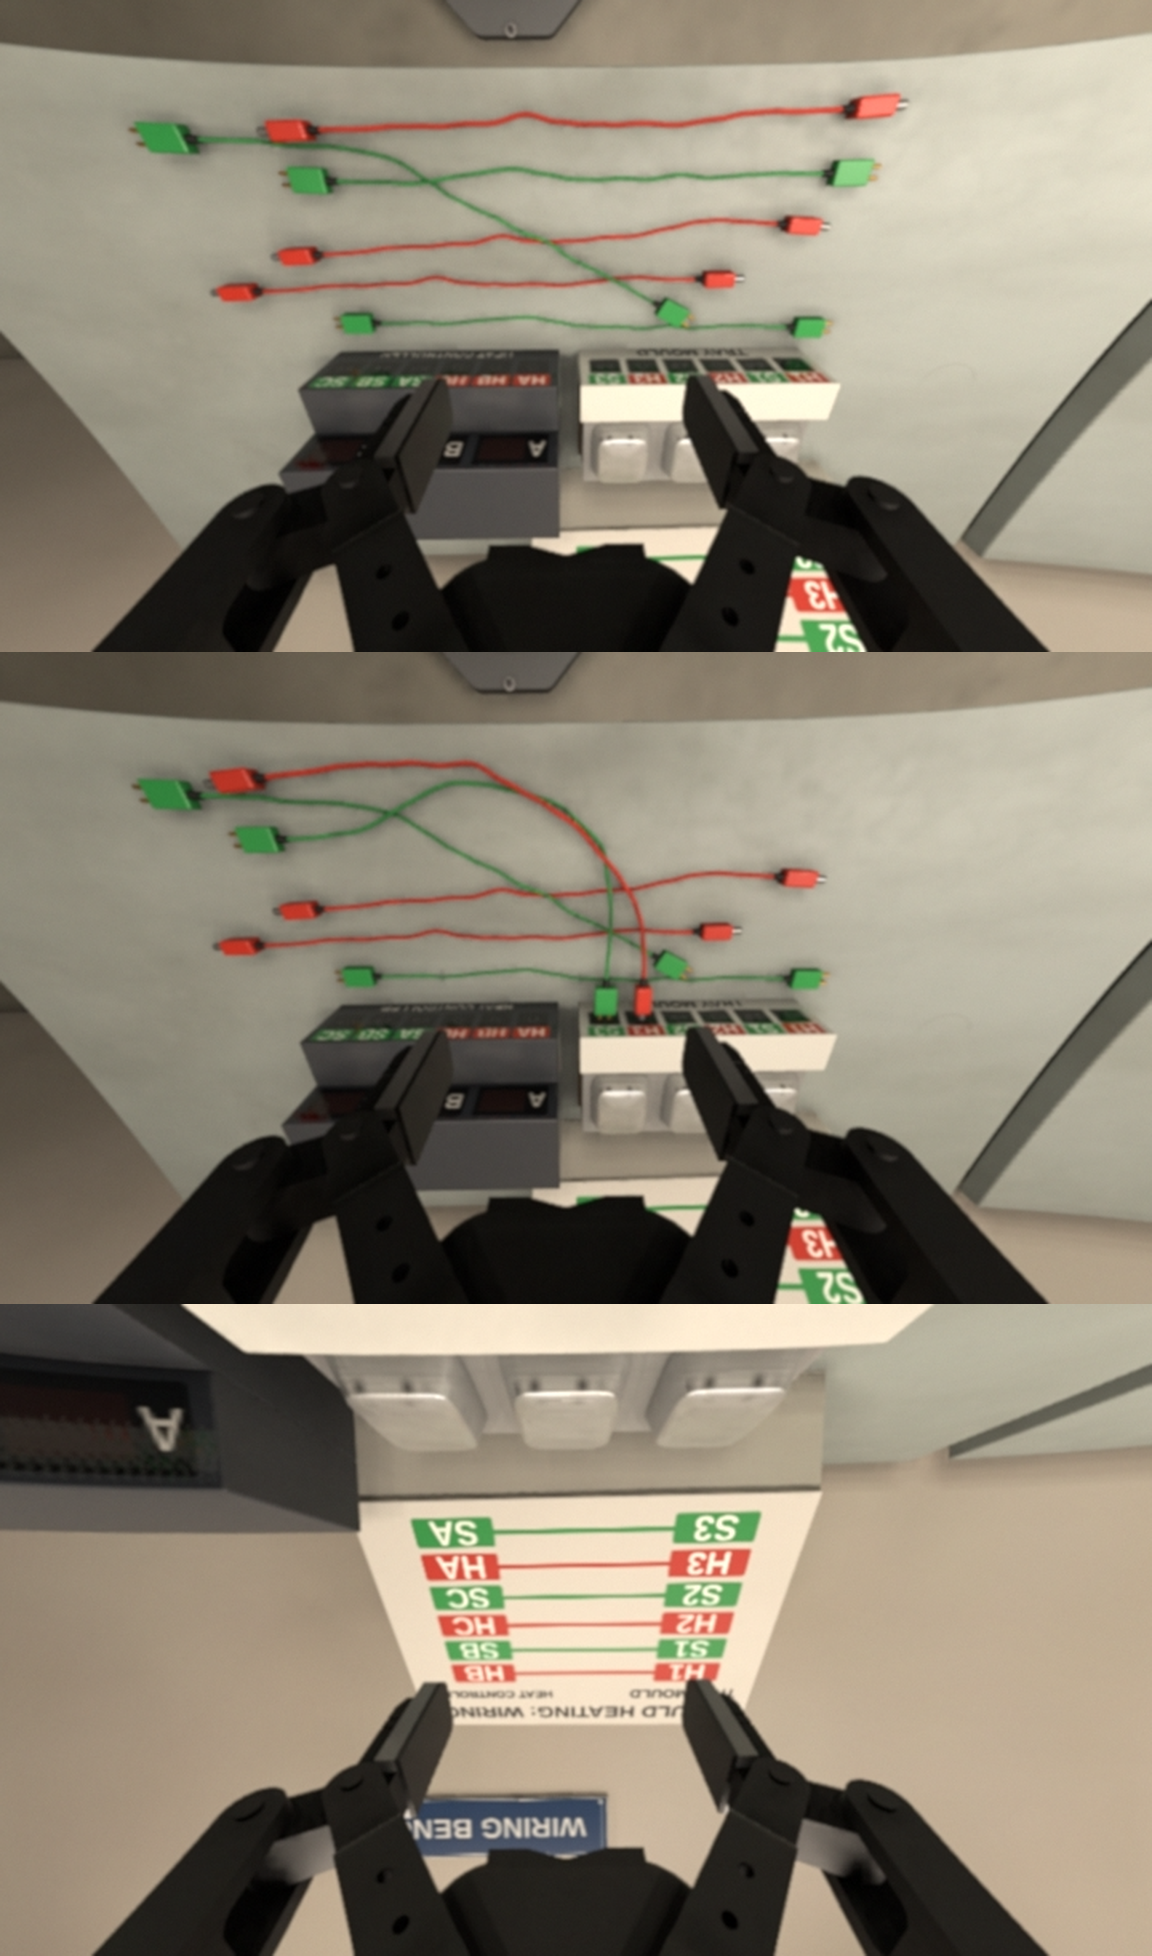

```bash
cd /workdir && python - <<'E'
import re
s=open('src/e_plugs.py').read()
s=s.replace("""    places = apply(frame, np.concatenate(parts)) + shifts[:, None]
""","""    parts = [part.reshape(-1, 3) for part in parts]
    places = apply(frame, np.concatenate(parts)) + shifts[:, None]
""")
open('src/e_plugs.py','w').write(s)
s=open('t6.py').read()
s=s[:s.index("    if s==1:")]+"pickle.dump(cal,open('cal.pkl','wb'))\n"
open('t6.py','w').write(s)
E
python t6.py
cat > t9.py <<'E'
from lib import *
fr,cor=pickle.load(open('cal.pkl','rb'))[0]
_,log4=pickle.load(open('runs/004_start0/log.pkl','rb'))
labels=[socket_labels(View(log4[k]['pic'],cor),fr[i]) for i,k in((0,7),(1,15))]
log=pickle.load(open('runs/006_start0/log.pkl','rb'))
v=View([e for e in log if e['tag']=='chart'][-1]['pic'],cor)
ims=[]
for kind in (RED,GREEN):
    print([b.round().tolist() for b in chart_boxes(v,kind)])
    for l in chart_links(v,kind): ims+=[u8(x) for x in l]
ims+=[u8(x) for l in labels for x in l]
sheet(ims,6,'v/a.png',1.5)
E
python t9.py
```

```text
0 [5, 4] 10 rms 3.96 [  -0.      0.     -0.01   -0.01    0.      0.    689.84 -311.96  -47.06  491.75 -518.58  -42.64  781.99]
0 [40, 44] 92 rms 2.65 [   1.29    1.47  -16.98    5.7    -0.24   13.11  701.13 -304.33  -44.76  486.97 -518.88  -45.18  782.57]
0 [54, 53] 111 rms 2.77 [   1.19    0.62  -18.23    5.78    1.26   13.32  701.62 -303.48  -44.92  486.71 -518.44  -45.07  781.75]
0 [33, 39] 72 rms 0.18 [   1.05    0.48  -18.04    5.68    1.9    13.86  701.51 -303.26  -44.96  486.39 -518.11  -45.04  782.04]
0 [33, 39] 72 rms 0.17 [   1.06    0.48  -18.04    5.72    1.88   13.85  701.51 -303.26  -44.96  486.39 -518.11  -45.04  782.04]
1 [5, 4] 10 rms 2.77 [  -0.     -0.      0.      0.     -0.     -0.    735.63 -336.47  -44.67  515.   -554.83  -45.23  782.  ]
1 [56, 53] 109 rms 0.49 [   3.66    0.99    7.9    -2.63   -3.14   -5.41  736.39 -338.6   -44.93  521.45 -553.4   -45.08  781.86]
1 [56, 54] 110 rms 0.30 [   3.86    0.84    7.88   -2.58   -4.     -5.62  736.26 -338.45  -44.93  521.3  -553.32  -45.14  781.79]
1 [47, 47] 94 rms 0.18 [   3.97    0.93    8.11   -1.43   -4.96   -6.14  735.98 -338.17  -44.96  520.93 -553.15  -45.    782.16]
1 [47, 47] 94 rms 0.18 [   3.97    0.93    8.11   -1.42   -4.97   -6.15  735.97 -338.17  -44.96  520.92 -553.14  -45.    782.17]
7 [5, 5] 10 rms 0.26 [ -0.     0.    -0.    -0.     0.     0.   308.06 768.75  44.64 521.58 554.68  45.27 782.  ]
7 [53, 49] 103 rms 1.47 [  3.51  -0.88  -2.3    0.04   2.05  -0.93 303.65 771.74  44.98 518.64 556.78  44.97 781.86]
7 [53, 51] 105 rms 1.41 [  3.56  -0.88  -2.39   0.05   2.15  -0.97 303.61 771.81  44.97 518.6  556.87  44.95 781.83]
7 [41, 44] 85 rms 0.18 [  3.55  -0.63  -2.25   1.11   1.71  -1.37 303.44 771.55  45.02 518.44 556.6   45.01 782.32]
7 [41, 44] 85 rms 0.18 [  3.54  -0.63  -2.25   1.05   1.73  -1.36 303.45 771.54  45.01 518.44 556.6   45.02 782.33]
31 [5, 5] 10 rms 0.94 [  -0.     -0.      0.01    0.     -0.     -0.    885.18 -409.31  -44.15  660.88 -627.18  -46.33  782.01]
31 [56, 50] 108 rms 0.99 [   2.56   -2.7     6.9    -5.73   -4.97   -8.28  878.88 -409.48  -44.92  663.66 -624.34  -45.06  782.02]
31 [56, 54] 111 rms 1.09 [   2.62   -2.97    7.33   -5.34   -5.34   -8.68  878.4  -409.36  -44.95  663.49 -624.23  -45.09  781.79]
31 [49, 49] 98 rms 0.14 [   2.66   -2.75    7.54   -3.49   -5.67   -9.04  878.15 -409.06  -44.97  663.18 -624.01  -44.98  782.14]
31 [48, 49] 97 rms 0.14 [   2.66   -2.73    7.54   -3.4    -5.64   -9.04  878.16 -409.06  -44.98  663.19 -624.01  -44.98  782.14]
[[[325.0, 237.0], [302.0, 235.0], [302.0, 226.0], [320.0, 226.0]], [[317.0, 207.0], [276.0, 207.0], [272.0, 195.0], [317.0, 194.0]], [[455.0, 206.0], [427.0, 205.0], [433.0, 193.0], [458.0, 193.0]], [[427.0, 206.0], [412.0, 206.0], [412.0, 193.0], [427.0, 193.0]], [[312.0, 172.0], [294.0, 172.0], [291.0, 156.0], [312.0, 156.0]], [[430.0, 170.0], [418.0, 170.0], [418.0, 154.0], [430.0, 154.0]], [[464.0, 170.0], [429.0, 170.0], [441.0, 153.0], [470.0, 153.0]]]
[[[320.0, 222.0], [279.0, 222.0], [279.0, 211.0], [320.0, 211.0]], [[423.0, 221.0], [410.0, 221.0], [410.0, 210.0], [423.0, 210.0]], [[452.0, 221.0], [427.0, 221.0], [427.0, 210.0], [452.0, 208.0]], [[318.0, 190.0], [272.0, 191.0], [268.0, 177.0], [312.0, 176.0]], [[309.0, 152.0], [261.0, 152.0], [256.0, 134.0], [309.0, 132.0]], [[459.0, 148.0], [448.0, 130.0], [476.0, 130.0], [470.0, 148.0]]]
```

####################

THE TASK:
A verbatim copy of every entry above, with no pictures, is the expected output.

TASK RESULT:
```bash
cd /workdir && python - <<'E'
import re
s=open('src/e_plugs.py').read()
s=s.replace("""    places = apply(frame, np.concatenate(parts)) + shifts[:, None]
""","""    parts = [part.reshape(-1, 3) for part in parts]
    places = apply(frame, np.concatenate(parts)) + shifts[:, None]
""")
open('src/e_plugs.py','w').write(s)
s=open('t6.py').read()
s=s[:s.index("    if s==1:")]+"pickle.dump(cal,open('cal.pkl','wb'))\n"
open('t6.py','w').write(s)
E
python t6.py
cat > t9.py <<'E'
from lib import *
fr,cor=pickle.load(open('cal.pkl','rb'))[0]
_,log4=pickle.load(open('runs/004_start0/log.pkl','rb'))
labels=[socket_labels(View(log4[k]['pic'],cor),fr[i]) for i,k in((0,7),(1,15))]
log=pickle.load(open('runs/006_start0/log.pkl','rb'))
v=View([e for e in log if e['tag']=='chart'][-1]['pic'],cor)
ims=[]
for kind in (RED,GREEN):
    print([b.round().tolist() for b in chart_boxes(v,kind)])
    for l in chart_links(v,kind): ims+=[u8(x) for x in l]
ims+=[u8(x) for l in labels for x in l]
sheet(ims,6,'v/a.png',1.5)
E
python t9.py
```

```text
0 [5, 4] 10 rms 3.96 [  -0.      0.     -0.01   -0.01    0.      0.    689.84 -311.96  -47.06  491.75 -518.58  -42.64  781.99]
0 [40, 44] 92 rms 2.65 [   1.29    1.47  -16.98    5.7    -0.24   13.11  701.13 -304.33  -44.76  486.97 -518.88  -45.18  782.57]
0 [54, 53] 111 rms 2.77 [   1.19    0.62  -18.23    5.78    1.26   13.32  701.62 -303.48  -44.92  486.71 -518.44  -45.07  781.75]
0 [33, 39] 72 rms 0.18 [   1.05    0.48  -18.04    5.68    1.9    13.86  701.51 -303.26  -44.96  486.39 -518.11  -45.04  782.04]
0 [33, 39] 72 rms 0.17 [   1.06    0.48  -18.04    5.72    1.88   13.85  701.51 -303.26  -44.96  486.39 -518.11  -45.04  782.04]
1 [5, 4] 10 rms 2.77 [  -0.     -0.      0.      0.     -0.     -0.    735.63 -336.47  -44.67  515.   -554.83  -45.23  782.  ]
1 [56, 53] 109 rms 0.49 [   3.66    0.99    7.9    -2.63   -3.14   -5.41  736.39 -338.6   -44.93  521.45 -553.4   -45.08  781.86]
1 [56, 54] 110 rms 0.30 [   3.86    0.84    7.88   -2.58   -4.     -5.62  736.26 -338.45  -44.93  521.3  -553.32  -45.14  781.79]
1 [47, 47] 94 rms 0.18 [   3.97    0.93    8.11   -1.43   -4.96   -6.14  735.98 -338.17  -44.96  520.93 -553.15  -45.    782.16]
1 [47, 47] 94 rms 0.18 [   3.97    0.93    8.11   -1.42   -4.97   -6.15  735.97 -338.17  -44.96  520.92 -553.14  -45.    782.17]
7 [5, 5] 10 rms 0.26 [ -0.     0.    -0.    -0.     0.     0.   308.06 768.75  44.64 521.58 554.68  45.27 782.  ]
7 [53, 49] 103 rms 1.47 [  3.51  -0.88  -2.3    0.04   2.05  -0.93 303.65 771.74  44.98 518.64 556.78  44.97 781.86]
7 [53, 51] 105 rms 1.41 [  3.56  -0.88  -2.39   0.05   2.15  -0.97 303.61 771.81  44.97 518.6  556.87  44.95 781.83]
7 [41, 44] 85 rms 0.18 [  3.55  -0.63  -2.25   1.11   1.71  -1.37 303.44 771.55  45.02 518.44 556.6   45.01 782.32]
7 [41, 44] 85 rms 0.18 [  3.54  -0.63  -2.25   1.05   1.73  -1.36 303.45 771.54  45.01 518.44 556.6   45.02 782.33]
31 [5, 5] 10 rms 0.94 [  -0.     -0.      0.01    0.     -0.     -0.    885.18 -409.31  -44.15  660.88 -627.18  -46.33  782.01]
31 [56, 50] 108 rms 0.99 [   2.56   -2.7     6.9    -5.73   -4.97   -8.28  878.88 -409.48  -44.92  663.66 -624.34  -45.06  782.02]
31 [56, 54] 111 rms 1.09 [   2.62   -2.97    7.33   -5.34   -5.34   -8.68  878.4  -409.36  -44.95  663.49 -624.23  -45.09  781.79]
31 [49, 49] 98 rms 0.14 [   2.66   -2.75    7.54   -3.49   -5.67   -9.04  878.15 -409.06  -44.97  663.18 -624.01  -44.98  782.14]
31 [48, 49] 97 rms 0.14 [   2.66   -2.73    7.54   -3.4    -5.64   -9.04  878.16 -409.06  -44.98  663.19 -624.01  -44.98  782.14]
[[[325.0, 237.0], [302.0, 235.0], [302.0, 226.0], [320.0, 226.0]], [[317.0, 207.0], [276.0, 207.0], [272.0, 195.0], [317.0, 194.0]], [[455.0, 206.0], [427.0, 205.0], [433.0, 193.0], [458.0, 193.0]], [[427.0, 206.0], [412.0, 206.0], [412.0, 193.0], [427.0, 193.0]], [[312.0, 172.0], [294.0, 172.0], [291.0, 156.0], [312.0, 156.0]], [[430.0, 170.0], [418.0, 170.0], [418.0, 154.0], [430.0, 154.0]], [[464.0, 170.0], [429.0, 170.0], [441.0, 153.0], [470.0, 153.0]]]
[[[320.0, 222.0], [279.0, 222.0], [279.0, 211.0], [320.0, 211.0]], [[423.0, 221.0], [410.0, 221.0], [410.0, 210.0], [423.0, 210.0]], [[452.0, 221.0], [427.0, 221.0], [427.0, 210.0], [452.0, 208.0]], [[318.0, 190.0], [272.0, 191.0], [268.0, 177.0], [312.0, 176.0]], [[309.0, 152.0], [261.0, 152.0], [256.0, 134.0], [309.0, 132.0]], [[459.0, 148.0], [448.0, 130.0], [476.0, 130.0], [470.0, 148.0]]]
```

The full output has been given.